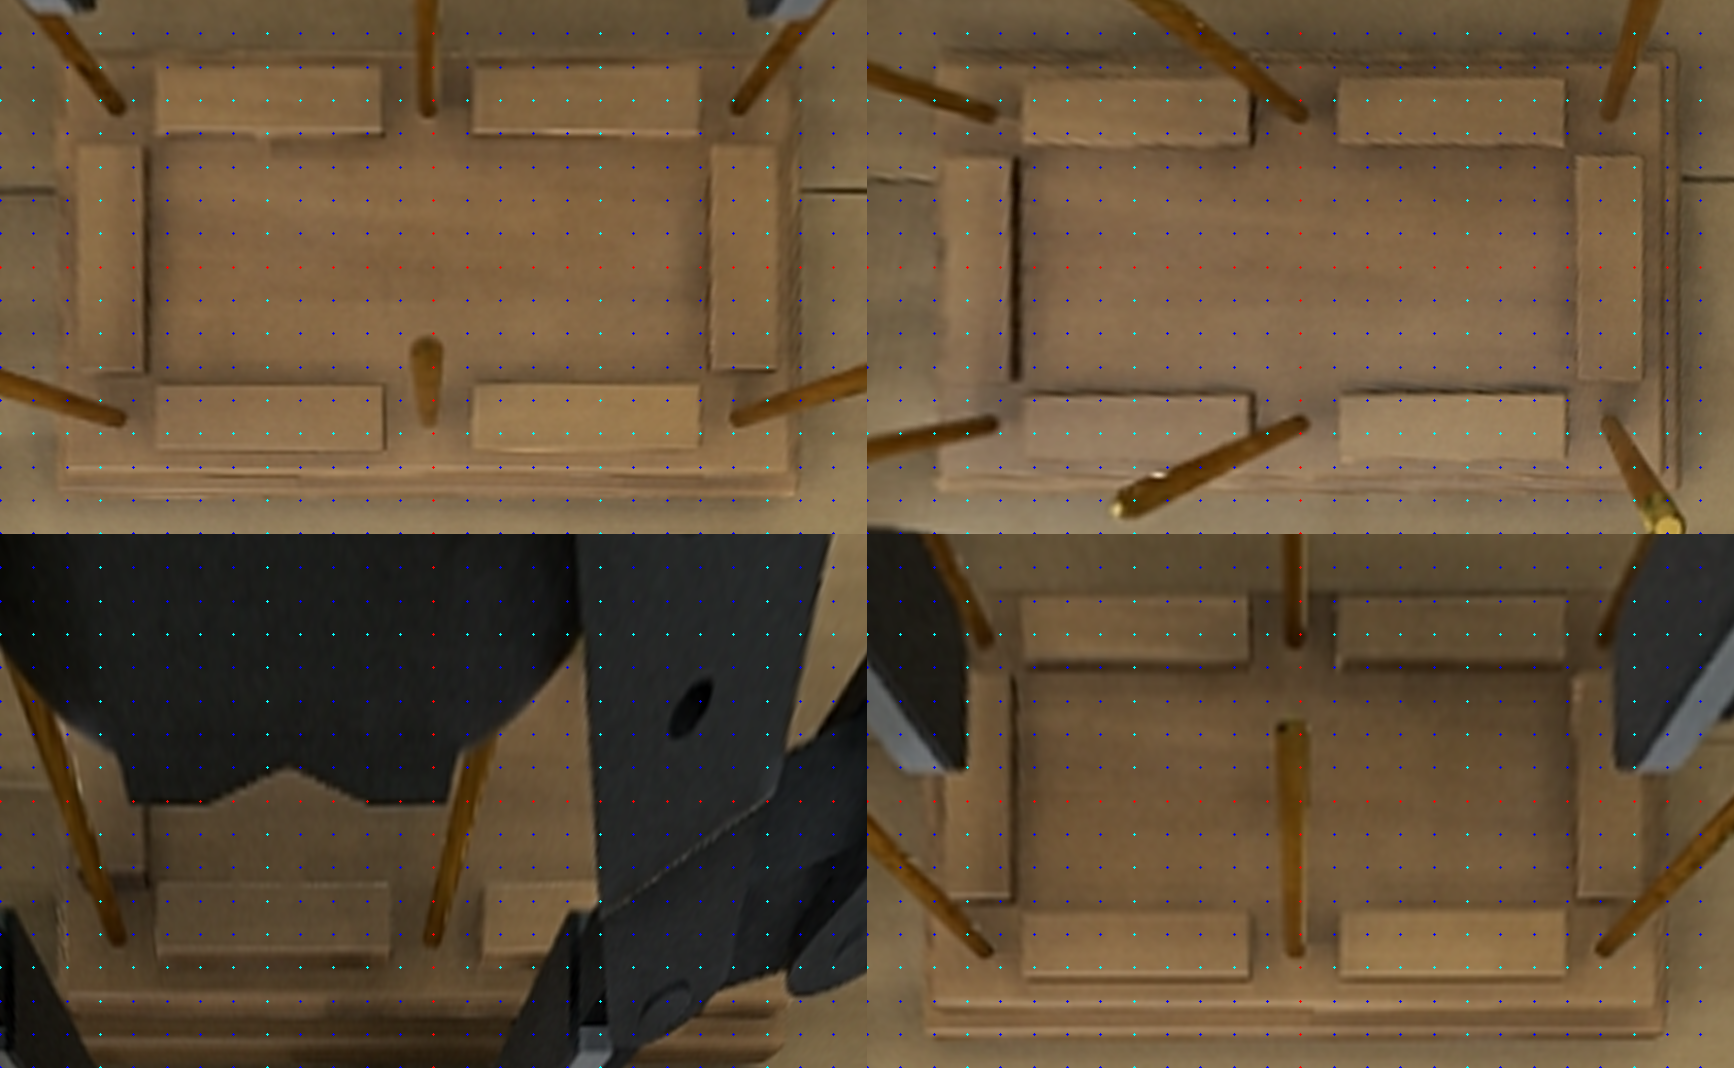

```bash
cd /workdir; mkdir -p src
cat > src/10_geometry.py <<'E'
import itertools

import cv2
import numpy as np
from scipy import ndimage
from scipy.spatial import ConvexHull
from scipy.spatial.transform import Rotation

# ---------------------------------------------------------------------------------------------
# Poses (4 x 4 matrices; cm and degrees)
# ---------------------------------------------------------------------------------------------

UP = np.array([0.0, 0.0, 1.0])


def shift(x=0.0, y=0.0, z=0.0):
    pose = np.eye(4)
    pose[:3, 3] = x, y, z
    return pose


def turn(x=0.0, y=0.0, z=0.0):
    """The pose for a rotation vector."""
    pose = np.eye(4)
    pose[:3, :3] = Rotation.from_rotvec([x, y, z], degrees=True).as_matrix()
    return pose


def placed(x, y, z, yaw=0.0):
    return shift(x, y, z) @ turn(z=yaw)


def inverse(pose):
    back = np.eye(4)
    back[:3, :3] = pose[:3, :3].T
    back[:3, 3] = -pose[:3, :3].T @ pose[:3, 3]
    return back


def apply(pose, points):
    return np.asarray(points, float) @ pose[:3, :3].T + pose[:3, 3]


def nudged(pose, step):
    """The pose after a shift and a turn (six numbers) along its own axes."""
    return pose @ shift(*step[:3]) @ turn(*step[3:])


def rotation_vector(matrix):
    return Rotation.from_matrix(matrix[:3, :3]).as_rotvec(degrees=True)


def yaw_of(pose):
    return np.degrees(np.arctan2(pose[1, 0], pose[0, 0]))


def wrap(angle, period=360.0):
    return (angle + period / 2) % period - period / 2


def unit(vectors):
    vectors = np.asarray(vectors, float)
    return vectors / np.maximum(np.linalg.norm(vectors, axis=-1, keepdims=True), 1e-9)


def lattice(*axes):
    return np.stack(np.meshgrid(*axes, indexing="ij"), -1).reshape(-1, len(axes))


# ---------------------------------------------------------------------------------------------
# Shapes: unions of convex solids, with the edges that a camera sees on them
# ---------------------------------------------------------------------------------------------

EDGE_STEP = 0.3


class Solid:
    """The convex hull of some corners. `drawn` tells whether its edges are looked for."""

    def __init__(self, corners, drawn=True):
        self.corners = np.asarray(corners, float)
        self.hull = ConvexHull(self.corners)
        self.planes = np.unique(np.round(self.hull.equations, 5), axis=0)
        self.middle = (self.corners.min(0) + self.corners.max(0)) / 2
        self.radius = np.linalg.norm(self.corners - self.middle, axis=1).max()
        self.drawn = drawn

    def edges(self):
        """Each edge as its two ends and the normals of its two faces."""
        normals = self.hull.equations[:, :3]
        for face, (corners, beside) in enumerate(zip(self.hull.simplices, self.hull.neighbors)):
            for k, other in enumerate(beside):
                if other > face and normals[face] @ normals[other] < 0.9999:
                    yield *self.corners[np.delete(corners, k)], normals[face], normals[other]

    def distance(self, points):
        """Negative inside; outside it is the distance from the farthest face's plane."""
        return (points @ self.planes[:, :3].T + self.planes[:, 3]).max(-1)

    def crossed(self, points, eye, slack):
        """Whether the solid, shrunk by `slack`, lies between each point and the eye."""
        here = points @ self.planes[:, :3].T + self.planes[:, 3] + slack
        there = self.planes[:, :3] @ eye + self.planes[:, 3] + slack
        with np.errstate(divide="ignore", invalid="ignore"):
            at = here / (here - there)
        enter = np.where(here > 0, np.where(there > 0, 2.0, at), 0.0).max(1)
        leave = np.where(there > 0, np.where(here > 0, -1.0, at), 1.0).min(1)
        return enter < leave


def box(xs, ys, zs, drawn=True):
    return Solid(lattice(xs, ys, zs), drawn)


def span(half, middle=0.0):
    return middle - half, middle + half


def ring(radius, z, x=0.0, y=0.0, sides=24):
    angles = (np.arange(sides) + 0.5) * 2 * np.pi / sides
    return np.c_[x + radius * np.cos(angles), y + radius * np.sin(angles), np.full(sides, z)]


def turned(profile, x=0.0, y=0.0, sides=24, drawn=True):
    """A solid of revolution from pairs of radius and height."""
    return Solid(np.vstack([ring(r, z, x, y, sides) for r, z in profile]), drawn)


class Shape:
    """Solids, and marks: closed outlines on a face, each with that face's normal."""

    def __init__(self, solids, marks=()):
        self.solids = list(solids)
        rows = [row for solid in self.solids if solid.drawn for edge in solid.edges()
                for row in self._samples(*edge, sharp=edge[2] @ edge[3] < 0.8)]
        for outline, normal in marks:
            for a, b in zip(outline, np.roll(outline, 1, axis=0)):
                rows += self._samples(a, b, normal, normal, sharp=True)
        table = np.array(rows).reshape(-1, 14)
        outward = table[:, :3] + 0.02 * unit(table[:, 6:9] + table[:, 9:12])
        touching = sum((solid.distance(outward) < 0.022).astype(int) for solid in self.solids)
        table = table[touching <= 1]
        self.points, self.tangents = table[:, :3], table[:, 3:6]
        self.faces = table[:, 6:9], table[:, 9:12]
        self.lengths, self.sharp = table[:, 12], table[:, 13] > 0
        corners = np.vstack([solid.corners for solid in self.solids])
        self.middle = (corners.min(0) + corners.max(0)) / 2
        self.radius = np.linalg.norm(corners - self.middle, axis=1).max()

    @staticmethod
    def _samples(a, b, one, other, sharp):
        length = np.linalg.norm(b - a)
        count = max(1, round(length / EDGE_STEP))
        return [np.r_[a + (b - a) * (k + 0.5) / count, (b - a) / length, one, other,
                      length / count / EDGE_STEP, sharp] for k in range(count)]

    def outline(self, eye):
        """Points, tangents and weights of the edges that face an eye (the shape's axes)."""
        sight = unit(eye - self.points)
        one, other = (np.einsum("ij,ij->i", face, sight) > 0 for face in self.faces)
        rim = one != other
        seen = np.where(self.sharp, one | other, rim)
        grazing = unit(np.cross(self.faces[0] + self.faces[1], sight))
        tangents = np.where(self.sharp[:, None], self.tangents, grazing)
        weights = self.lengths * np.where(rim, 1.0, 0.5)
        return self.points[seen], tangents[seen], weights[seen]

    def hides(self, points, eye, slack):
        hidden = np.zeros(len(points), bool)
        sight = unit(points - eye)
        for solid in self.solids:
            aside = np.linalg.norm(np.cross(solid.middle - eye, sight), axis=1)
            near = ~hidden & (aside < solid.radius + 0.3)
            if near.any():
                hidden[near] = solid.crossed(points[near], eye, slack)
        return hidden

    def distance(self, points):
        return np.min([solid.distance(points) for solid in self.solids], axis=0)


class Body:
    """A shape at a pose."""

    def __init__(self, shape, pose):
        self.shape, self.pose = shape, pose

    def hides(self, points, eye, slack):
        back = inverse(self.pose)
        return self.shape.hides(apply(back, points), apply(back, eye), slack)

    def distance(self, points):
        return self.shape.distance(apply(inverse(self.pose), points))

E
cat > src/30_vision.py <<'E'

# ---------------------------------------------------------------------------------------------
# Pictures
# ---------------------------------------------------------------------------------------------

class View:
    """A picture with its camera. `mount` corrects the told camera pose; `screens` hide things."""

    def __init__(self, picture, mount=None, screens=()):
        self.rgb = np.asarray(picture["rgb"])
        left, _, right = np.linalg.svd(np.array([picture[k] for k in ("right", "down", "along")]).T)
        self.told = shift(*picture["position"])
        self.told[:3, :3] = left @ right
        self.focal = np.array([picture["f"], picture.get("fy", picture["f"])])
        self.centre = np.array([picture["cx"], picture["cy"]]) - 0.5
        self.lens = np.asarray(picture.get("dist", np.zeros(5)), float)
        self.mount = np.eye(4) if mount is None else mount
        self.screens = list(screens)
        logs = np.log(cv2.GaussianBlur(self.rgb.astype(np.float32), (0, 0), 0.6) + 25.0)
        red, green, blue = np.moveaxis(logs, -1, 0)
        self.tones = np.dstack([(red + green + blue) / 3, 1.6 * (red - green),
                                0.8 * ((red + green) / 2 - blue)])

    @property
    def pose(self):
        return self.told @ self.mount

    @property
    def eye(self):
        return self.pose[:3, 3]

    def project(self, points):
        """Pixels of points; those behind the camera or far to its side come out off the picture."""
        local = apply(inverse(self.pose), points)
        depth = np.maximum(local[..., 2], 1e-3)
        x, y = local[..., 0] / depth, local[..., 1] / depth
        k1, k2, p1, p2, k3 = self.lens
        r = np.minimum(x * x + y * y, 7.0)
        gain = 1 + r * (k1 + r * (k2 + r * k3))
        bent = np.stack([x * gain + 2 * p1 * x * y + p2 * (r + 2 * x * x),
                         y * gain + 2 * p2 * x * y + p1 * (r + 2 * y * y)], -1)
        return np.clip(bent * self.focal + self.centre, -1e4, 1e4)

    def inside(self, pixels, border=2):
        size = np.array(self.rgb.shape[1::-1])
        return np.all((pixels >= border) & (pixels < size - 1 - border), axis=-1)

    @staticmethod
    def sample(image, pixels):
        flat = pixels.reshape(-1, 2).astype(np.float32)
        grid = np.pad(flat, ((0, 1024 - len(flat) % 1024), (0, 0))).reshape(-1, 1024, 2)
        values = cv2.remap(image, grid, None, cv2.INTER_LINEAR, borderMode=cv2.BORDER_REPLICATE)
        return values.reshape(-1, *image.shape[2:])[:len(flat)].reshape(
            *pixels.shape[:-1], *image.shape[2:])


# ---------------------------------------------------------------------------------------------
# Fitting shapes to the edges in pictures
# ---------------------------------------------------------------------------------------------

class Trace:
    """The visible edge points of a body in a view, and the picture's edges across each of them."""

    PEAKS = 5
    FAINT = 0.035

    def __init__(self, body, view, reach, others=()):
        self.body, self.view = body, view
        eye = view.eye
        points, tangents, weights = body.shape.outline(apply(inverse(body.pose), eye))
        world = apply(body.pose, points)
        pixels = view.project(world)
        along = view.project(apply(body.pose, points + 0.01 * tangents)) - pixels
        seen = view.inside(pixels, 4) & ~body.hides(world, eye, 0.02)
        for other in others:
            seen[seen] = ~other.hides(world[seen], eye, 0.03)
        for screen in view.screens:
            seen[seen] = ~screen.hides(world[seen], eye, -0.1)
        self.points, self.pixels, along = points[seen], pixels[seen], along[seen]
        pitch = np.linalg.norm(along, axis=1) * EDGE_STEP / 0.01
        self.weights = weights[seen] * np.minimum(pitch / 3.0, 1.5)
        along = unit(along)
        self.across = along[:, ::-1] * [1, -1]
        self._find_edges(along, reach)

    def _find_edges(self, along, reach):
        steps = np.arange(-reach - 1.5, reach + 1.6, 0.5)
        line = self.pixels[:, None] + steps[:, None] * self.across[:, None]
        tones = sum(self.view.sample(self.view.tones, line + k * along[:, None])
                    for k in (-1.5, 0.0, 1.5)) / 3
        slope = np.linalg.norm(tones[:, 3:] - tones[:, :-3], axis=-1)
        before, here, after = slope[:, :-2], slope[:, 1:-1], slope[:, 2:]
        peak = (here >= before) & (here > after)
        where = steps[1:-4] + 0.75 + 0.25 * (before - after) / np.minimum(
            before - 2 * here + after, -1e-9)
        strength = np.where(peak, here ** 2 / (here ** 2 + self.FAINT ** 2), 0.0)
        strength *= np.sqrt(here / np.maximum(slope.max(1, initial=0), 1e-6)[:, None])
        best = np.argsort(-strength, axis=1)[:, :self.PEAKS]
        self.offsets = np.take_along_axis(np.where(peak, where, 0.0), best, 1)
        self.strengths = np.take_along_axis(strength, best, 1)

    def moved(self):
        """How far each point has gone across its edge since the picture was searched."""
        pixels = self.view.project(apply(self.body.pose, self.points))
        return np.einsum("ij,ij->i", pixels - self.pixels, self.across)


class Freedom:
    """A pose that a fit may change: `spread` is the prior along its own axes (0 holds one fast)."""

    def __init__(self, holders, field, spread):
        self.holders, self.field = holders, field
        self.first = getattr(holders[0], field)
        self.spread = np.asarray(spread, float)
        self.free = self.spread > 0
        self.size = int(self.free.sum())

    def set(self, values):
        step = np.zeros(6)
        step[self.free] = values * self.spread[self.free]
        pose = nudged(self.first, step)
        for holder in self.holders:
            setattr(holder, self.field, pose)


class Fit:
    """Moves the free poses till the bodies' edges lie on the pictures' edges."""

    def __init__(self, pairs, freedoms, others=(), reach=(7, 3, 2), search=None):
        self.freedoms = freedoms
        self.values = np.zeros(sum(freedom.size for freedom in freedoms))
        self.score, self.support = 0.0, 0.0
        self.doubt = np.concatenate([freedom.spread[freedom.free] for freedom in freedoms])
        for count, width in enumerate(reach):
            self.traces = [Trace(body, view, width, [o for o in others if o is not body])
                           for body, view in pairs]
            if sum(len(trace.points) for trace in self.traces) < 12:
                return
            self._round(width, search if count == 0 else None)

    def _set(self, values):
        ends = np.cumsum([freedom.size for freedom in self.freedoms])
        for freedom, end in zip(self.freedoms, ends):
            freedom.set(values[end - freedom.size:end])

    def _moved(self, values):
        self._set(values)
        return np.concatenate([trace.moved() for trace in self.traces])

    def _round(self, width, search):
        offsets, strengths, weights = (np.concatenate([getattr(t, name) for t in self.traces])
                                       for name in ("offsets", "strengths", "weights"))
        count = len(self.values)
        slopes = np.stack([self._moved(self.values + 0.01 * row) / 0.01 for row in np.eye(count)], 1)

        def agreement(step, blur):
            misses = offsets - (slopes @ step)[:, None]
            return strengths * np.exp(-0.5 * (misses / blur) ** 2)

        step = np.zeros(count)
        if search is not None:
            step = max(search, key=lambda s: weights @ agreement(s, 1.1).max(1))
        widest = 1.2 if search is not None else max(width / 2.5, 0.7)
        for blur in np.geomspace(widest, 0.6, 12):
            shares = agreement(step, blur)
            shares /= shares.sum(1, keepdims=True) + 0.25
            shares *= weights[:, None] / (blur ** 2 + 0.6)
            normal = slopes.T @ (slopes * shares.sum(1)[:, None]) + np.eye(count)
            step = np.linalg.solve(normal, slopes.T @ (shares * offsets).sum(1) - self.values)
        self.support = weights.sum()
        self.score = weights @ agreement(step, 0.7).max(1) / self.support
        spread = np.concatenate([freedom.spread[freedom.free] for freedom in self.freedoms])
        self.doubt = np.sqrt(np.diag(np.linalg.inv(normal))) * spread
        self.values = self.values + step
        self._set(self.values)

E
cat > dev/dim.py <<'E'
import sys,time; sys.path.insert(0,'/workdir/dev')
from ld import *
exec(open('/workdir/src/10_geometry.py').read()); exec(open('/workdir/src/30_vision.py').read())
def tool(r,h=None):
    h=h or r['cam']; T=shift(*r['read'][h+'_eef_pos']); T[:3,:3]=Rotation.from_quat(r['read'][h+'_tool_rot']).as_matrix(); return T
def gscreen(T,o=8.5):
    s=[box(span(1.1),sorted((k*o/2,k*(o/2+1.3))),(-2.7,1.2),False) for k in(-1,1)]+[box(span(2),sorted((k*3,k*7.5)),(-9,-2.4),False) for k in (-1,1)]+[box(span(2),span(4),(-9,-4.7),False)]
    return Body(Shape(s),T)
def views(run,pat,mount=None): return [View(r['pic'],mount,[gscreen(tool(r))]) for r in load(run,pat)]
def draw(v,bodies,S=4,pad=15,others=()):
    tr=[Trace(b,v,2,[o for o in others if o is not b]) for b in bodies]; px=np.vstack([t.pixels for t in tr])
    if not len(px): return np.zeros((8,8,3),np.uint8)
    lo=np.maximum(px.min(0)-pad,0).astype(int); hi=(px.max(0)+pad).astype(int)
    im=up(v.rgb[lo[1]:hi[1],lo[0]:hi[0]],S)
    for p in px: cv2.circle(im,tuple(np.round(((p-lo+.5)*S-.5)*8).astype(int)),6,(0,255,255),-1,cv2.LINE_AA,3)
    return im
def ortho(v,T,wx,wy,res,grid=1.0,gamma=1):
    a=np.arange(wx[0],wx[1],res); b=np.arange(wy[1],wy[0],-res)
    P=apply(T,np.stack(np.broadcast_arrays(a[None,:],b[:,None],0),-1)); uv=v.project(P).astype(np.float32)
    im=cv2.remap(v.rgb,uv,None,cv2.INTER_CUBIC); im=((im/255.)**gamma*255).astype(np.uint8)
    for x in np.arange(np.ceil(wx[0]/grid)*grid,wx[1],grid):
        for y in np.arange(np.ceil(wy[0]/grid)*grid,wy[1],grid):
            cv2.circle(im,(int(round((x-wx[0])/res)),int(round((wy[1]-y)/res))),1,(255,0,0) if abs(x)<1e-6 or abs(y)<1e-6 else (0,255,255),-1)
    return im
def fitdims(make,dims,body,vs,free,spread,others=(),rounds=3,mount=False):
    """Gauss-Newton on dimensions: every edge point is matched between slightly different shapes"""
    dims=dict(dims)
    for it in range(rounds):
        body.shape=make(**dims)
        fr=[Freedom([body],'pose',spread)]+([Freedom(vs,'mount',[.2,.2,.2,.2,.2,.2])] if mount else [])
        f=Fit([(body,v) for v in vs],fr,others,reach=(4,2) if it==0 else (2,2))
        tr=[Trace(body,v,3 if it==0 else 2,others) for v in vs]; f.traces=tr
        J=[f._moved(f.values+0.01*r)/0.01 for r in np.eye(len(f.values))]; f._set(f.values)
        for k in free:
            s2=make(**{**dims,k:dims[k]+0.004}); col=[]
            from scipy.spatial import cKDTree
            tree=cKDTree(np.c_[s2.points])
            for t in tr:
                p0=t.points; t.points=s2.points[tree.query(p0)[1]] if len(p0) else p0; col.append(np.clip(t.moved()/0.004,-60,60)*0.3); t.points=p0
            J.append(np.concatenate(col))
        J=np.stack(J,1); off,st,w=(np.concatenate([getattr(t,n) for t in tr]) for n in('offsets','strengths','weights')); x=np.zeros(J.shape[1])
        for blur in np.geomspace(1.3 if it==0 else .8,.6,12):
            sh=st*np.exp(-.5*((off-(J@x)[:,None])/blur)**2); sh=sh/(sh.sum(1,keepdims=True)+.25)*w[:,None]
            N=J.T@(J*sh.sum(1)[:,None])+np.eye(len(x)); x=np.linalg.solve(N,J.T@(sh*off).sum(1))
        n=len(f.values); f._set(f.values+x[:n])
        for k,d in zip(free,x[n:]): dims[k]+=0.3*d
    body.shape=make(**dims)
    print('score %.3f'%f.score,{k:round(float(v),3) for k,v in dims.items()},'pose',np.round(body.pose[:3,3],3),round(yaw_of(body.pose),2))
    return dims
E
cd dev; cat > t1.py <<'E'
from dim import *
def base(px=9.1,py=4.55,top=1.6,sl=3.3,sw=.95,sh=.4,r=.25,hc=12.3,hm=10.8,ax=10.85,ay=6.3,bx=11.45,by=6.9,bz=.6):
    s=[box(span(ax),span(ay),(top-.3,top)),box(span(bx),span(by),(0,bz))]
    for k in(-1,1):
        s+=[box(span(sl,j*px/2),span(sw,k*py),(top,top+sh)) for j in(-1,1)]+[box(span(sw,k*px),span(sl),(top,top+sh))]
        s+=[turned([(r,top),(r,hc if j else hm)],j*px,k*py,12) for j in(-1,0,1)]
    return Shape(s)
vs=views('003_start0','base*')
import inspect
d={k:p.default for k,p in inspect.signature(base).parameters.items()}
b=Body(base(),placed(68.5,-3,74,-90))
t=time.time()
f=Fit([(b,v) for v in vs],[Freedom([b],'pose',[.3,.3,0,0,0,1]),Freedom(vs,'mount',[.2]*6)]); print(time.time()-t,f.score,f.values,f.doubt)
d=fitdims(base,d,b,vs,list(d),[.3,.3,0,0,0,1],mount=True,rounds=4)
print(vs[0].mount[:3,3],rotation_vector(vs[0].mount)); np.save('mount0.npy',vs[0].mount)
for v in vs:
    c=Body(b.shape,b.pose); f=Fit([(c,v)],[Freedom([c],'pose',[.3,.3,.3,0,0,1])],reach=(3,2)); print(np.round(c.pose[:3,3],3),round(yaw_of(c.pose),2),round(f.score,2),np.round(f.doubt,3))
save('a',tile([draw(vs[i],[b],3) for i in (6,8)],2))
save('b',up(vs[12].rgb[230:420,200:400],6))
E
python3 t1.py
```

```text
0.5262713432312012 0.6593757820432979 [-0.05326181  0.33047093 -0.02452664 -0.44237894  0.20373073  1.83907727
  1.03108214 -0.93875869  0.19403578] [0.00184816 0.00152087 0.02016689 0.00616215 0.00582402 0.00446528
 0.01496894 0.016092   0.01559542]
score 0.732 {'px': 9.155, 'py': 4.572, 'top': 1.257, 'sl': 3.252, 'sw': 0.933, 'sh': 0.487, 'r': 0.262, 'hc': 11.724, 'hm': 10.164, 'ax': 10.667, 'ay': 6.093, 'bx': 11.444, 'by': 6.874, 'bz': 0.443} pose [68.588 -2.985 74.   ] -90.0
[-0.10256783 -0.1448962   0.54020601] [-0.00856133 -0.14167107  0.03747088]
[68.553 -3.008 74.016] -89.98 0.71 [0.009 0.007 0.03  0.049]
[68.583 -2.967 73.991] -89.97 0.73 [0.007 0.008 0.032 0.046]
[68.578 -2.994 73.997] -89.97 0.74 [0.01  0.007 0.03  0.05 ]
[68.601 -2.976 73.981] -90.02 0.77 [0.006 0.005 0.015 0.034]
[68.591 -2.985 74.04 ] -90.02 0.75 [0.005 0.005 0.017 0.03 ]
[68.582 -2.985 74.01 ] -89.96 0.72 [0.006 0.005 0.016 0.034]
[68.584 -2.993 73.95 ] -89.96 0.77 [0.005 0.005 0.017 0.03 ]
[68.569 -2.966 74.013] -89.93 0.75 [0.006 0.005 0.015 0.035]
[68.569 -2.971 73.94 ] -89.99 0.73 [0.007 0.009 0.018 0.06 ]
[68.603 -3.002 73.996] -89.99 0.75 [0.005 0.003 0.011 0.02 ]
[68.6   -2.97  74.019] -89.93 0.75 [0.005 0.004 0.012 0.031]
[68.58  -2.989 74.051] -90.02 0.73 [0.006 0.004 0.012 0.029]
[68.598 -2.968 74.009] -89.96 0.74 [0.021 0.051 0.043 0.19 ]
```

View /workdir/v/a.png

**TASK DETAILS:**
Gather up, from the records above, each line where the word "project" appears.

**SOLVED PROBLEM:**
    def project(self, points):
        pixels = view.project(world)
        along = view.project(apply(body.pose, points + 0.01 * tangents)) - pixels
        pixels = self.view.project(apply(self.body.pose, self.points))
    P=apply(T,np.stack(np.broadcast_arrays(a[None,:],b[:,None],0),-1)); uv=v.project(P).astype(np.float32)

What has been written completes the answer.